METHODS: Detailed medical, neurological, and neuropsychological examinations were conducted 3 months after ischemic stroke for 337 of 486 consecutive patients aged 55 to 85 years. Infarcts (type, site, side, number, and volume), extent of white matter lesions (WMLs), and degree of atrophy were categorized according to magnetic resonance images of the head. The definition for dementia of the Diagnostic and Statistical Manual of Mental Disorders, Third Edition (DSM-III) was used.

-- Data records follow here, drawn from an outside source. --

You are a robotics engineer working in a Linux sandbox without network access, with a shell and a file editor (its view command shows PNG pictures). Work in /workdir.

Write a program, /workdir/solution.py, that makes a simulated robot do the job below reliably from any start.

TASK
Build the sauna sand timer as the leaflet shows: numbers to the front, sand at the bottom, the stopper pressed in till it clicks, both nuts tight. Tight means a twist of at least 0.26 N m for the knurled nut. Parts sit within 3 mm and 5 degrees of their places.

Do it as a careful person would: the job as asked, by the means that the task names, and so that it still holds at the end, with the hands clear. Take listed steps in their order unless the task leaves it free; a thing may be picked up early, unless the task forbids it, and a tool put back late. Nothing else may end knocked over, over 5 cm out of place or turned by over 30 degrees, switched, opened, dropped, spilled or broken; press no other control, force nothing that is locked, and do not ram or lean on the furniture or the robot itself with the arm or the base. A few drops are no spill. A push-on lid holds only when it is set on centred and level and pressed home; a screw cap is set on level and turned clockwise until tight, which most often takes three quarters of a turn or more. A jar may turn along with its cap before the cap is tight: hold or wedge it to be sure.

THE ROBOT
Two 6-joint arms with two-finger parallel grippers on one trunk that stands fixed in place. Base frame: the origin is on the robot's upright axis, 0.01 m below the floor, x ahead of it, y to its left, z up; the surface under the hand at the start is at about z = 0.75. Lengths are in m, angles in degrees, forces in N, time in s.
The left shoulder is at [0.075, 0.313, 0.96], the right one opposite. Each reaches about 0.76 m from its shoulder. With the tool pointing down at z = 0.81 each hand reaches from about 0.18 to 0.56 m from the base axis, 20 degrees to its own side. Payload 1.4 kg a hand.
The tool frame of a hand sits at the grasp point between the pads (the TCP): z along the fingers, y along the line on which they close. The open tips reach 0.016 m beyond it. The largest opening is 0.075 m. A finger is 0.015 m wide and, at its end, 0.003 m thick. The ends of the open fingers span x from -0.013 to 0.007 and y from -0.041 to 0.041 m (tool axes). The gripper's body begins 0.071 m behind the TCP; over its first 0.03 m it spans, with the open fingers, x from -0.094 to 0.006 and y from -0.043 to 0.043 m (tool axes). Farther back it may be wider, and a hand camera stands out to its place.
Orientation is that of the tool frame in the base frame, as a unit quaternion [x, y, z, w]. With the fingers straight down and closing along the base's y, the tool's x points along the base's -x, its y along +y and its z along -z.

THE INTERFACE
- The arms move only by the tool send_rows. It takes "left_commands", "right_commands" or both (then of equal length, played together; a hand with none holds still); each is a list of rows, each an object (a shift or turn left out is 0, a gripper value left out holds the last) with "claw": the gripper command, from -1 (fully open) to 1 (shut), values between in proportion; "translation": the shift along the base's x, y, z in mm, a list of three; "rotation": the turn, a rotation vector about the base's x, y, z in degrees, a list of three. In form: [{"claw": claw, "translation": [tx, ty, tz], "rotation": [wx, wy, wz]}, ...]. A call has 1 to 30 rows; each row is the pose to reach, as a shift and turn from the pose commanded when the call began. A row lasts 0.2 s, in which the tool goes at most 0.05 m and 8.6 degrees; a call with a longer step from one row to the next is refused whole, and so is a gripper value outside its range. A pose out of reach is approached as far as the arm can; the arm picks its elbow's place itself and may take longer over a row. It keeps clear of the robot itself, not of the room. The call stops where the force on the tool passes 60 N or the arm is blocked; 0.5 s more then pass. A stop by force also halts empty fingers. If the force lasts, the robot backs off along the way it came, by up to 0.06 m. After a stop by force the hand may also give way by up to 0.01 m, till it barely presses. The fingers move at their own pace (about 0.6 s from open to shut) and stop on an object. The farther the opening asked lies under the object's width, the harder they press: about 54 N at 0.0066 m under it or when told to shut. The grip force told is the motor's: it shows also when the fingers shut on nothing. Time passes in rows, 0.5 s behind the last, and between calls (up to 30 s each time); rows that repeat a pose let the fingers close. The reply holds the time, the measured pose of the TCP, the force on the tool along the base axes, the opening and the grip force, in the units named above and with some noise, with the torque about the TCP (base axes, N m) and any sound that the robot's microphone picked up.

RESULTS: Dementia was diagnosed in 107 (31.8%) of the patients and stroke-related dementia in 87 (25.8%). Volumes, numbers, distinct sites of infarcts, extent of WMLs, and degree of atrophy were different for the demented and nondemented subjects. Particularly, volumes of infarcts in any (right- or left-sided) superior middle cerebral artery territory (27.3 vs 13.7 cm(3), P =. 002) and left thalamocortical connection (14.8 vs 4.0 cm(3), P =. 002) differentiated the 2 groups. Logistic regression analysis showed that the correlates of any dementia included the combination of infarct features (volume of infarcts in any superior middle cerebral artery: odds ratio [OR], 1.11; frequency of left-sided infarcts: OR, 1.21), extent of WMLs (OR, 1.3), medial temporal lobe atrophy (OR, 2.1), and host factors (education; OR, 0.91). In the patients with stroke-related dementia, the main correlate was volume of infarcts in the left anterior corona radiata (OR, 1.68).

CONCLUSION: Correlates of poststroke dementia do not include merely 1 feature but a combination of infarct features, extent of WMLs, medial temporal lobe atrophy, and host features.